I shaped my hand into a phone and spoke into it: “See you in hell, you goat-voiced fraud.” Dyson was laughing. But the pain of losing Cassandra and Blake flooded back into me, and I curled over my knees. “You don’t get it,” I said. “People despise me.”
“Lucas wouldn’t leave you alone. You told him the world would be a more beautiful place without him. I would’ve said the same thing.”
“I won’t be any help.” I regret it now, but I wanted him to tell me he needed me, for him to douse me in praise. I wanted to be convinced.
He intuited this: “You’re organized. Brilliant. Persistent and patient—everything I’m not. I’m a big thinker. An ideas man. I shoot from the hip. Pow! Pow! But you have experience. You already made one program from scratch— had it senselessly taken from you. You’re an expert about group management, planning. I couldn’t possibly do this with anyone else.”
“You do need me,” I said, stupidly confident.
“And you need this. You’ve hit rock bottom. You’re broke. Evicted. The Atmosphere is your only path to redemption. I wish this could happen some other way, but this is the world we have: Americans love reckonings. They’re obsessed with atonement. Reform some men, prove you can care for guys like Lucas Devry, and the media will slobber over your tale of redemption. Boom: you get your life back.”

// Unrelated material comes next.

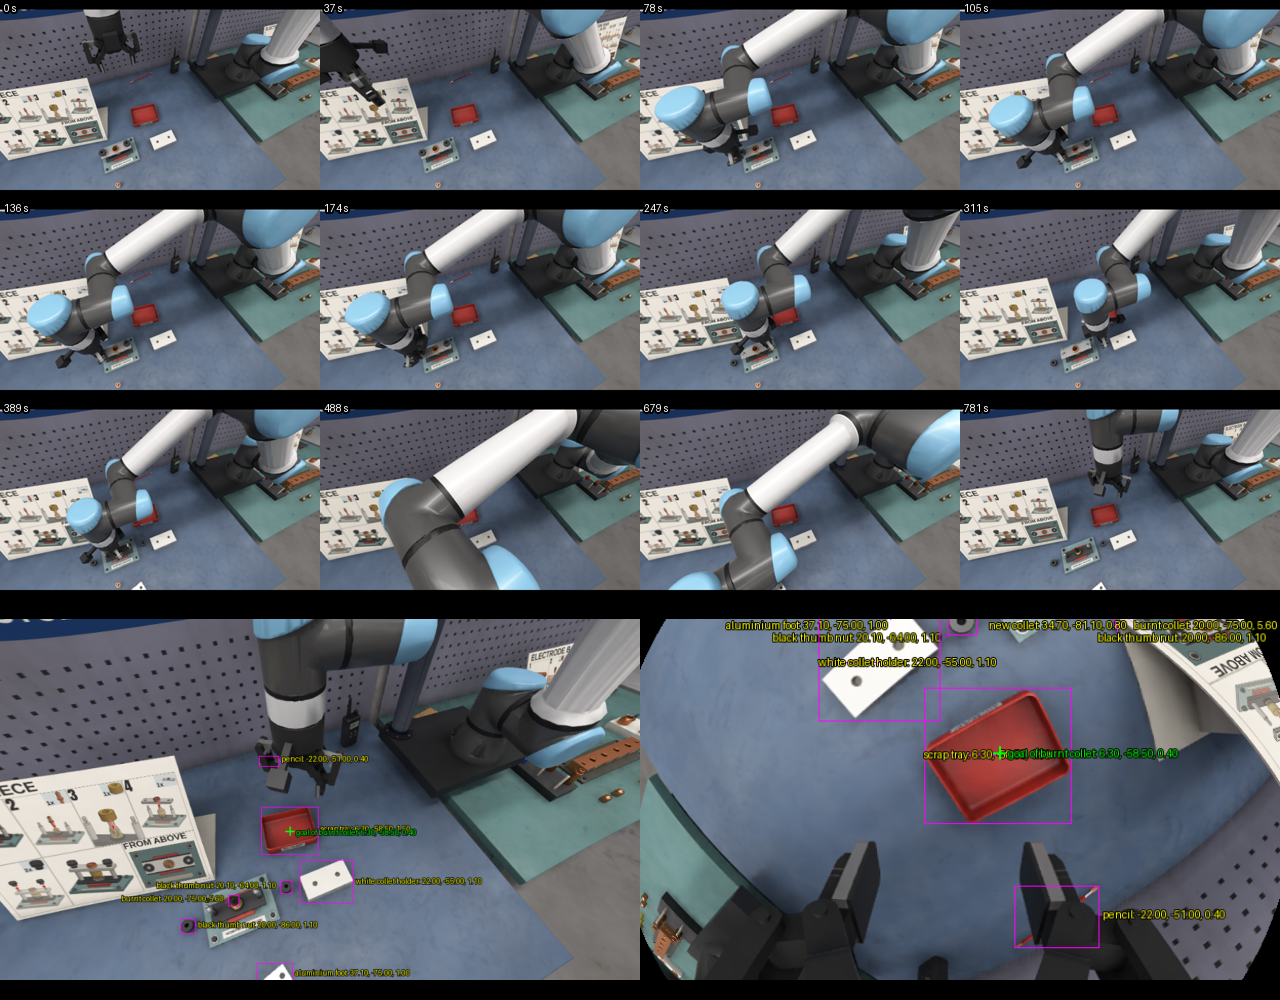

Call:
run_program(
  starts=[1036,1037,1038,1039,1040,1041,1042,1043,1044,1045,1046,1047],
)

He insisted the plan was simple: The men would arrive at his property in a week. Over the next six days, he and I would prepare the camp, brainstorm strategies for transforming these men, strategies for bringing The Atmosphere to the public’s attention— “For your sake,” he said, though I knew Dyson was desperate for notoriety, albeit too proud to ever admit his desperation. He promised me a beautiful cabin in the woods and men who were ready to grow and evolve.
“How does that sound?” he asked.
“Too good to be true,” I said.
“Sometimes things can be good and true. Have confidence in me for once. Just trust I know what I’m doing.”
He was right: I had no confidence in him. But if something went wrong, I had confidence in myself to fix it, or escape. I stood and leaned against the railing, rested my arms over the edge.
Dyson took this for what it was: a sign I would join him. He edged in beside me, shoulder to shoulder, and I felt unexpectedly safe.
A young girl screamed from the ground floor of the mall.
She was pointing at a purple helium balloon that was drifting to the ceiling. “I got it!” Dyson shouted. It was a foolishly confident thing to say and even more foolish for him to stretch over the railing. I pressed a hand to his back to hold him in place. I was sure the balloon would slip past him, that a gust of central air would blow it beyond his reach and that he’d tumble over the railing to his death. But he palmed the balloon with one hand and cradled it to his chest. He rushed down the escalators to deliver it to the girl. Bystanders applauded the miracle they had witnessed. The girl hugged the balloon. Dyson refused the mother’s attempt to slip him some bills. He ascended the escalators as if gliding on a wave of his own self-satisfaction and pride. A bright, blinding light of inevitability shined inside me: Perhaps I had every reason to trust him. Everything he described would happen exactly as he described it. I was sure of it then.
The girl released the balloon. A collective gasp spread through the mall.